That is, until you find yourself operating in an environment where you don't get affirmed very often. 

If you're living in an environment devoid of encouragement, you might not immediately notice its ill effects. When you do, you might not recognize them as such. It's hard to get going in the morning...well, that's normal, right? Energy levels sag, we need more naps...well, we are getting older.  We're less motivated to do things that used to turn our cranks...should we get our hormones checked? We hear ourselves snapping with the people we claim to love most...well, kids are irritating, aren't they? Or maybe we're just rotten people? When our health seems to be diminishing and our attitudes need adjusting, we tend to do one of two things: accept it as normal, or blame our flawed selves.

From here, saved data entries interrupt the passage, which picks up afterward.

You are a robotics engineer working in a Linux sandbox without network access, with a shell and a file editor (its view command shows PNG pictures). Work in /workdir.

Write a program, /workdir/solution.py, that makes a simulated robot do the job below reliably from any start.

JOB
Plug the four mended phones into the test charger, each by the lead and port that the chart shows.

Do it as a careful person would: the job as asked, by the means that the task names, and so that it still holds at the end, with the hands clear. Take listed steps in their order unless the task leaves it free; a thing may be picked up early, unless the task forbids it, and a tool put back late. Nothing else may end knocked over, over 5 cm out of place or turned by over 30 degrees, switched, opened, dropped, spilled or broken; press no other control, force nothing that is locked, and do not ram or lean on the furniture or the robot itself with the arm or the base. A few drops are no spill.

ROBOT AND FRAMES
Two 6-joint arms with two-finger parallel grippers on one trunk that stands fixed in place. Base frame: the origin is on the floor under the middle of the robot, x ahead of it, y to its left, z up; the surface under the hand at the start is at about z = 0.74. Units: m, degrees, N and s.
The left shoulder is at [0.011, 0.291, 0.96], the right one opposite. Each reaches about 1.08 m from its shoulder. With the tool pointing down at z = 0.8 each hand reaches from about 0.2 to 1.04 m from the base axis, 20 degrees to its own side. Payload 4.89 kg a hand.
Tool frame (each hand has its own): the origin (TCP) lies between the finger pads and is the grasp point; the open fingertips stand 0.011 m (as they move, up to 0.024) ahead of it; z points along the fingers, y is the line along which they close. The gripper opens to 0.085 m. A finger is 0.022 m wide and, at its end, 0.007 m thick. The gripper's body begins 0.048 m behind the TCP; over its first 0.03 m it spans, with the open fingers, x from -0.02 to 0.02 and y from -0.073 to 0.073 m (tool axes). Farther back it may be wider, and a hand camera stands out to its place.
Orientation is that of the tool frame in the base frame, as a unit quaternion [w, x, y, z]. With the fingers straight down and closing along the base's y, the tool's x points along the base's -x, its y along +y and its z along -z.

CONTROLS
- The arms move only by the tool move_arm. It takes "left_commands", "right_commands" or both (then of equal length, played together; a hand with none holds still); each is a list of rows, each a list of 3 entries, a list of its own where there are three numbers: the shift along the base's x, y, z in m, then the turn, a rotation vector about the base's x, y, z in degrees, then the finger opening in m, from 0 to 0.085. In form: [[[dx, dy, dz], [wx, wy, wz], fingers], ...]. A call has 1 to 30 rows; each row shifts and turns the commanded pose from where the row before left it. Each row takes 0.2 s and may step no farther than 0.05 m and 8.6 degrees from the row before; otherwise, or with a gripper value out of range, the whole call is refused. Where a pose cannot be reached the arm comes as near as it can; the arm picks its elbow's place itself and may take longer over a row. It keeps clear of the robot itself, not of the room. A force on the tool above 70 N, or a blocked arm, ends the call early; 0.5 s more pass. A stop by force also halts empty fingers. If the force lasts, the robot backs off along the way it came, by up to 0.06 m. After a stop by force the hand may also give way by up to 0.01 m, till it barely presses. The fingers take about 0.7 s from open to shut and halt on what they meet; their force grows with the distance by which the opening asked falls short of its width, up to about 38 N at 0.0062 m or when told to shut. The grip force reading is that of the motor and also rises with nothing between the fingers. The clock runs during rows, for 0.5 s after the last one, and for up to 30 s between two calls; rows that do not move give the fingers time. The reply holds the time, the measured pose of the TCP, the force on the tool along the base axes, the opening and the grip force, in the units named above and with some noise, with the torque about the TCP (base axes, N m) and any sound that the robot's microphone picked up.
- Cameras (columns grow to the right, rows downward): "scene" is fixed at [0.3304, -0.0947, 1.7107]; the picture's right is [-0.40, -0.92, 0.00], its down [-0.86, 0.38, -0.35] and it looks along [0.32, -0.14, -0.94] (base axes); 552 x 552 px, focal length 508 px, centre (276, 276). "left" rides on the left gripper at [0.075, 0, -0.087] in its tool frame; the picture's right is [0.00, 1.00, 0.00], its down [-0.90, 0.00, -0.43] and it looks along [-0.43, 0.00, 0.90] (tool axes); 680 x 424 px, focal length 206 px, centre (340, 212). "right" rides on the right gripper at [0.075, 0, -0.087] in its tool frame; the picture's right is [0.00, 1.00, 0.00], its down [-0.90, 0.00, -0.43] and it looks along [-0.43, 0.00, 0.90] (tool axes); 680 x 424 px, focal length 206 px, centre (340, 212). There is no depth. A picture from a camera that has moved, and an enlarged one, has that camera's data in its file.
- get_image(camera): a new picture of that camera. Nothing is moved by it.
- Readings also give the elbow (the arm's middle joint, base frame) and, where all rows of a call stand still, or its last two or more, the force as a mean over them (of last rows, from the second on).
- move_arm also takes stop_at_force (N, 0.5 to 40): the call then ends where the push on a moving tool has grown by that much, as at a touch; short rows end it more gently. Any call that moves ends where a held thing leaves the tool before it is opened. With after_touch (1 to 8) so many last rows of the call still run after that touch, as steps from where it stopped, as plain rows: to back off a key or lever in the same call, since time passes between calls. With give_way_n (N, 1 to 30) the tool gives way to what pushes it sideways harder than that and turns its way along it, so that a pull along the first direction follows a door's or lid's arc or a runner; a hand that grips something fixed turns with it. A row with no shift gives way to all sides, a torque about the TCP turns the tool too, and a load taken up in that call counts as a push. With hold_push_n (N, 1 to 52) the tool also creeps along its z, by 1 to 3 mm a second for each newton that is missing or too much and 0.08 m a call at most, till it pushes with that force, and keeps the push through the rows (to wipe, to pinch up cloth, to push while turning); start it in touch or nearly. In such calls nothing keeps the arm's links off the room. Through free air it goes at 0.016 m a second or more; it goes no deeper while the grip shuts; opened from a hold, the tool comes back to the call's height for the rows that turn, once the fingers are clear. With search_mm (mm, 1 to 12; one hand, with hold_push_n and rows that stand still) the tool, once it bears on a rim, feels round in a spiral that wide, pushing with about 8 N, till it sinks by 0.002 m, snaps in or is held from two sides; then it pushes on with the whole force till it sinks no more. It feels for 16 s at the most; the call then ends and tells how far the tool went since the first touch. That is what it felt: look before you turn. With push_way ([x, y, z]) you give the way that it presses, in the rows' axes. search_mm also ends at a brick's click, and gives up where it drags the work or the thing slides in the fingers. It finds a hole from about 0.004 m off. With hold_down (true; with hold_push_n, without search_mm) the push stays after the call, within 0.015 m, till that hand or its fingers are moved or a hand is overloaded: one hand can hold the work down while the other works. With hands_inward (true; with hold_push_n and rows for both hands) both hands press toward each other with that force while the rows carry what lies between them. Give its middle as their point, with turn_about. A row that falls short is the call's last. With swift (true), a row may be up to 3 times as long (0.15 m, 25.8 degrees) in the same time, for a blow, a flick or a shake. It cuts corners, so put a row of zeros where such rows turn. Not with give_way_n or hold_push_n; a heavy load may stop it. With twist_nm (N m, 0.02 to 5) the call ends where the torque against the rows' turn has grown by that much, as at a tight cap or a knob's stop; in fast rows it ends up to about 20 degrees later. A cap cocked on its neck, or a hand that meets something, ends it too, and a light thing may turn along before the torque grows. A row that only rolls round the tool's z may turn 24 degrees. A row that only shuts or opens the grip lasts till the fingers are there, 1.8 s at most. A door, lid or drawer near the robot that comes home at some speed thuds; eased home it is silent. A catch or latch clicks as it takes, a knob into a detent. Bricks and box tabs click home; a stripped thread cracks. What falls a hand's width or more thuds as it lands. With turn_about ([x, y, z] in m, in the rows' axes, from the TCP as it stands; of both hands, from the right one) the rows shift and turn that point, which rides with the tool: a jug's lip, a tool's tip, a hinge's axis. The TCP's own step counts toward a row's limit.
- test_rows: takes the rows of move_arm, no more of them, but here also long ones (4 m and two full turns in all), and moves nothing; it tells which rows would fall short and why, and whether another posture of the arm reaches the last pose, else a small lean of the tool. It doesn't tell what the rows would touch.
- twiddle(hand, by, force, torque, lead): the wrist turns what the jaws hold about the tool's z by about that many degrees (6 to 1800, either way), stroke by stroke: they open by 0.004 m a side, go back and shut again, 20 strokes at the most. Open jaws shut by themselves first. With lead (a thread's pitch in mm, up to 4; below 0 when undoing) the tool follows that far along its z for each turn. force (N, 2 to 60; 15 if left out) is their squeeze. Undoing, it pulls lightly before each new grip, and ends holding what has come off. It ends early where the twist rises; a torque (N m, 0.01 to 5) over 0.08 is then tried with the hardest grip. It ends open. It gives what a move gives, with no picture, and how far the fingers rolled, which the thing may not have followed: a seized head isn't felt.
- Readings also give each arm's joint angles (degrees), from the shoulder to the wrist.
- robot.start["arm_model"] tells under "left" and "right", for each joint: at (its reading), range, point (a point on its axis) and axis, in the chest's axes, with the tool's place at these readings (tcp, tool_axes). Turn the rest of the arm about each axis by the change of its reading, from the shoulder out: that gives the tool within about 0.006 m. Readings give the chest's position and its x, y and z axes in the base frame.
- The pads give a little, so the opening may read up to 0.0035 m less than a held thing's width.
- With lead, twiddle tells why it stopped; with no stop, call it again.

Curiously, we don't do that this with plants. If a plant fails to thrive, we don't call it normal, and we don't blame the plant. We recognize, rightly so, that something's gone wrong in the environment--that the soil lacks nutrients, or the plant was attacked by a disease or pest or severe weather event, or the amount of light or water received was too little or too much based on the needs of that particular plant. We don't dowse ferns in ethyl alcohol rather than water and expect them to thrive (or even survive); we don't plant bulbs in sand and expect them to bloom; we don't put our herb gardens in a windowless basement and act surprised when they wilt. We know that living things require the right mix of soil and water and light. 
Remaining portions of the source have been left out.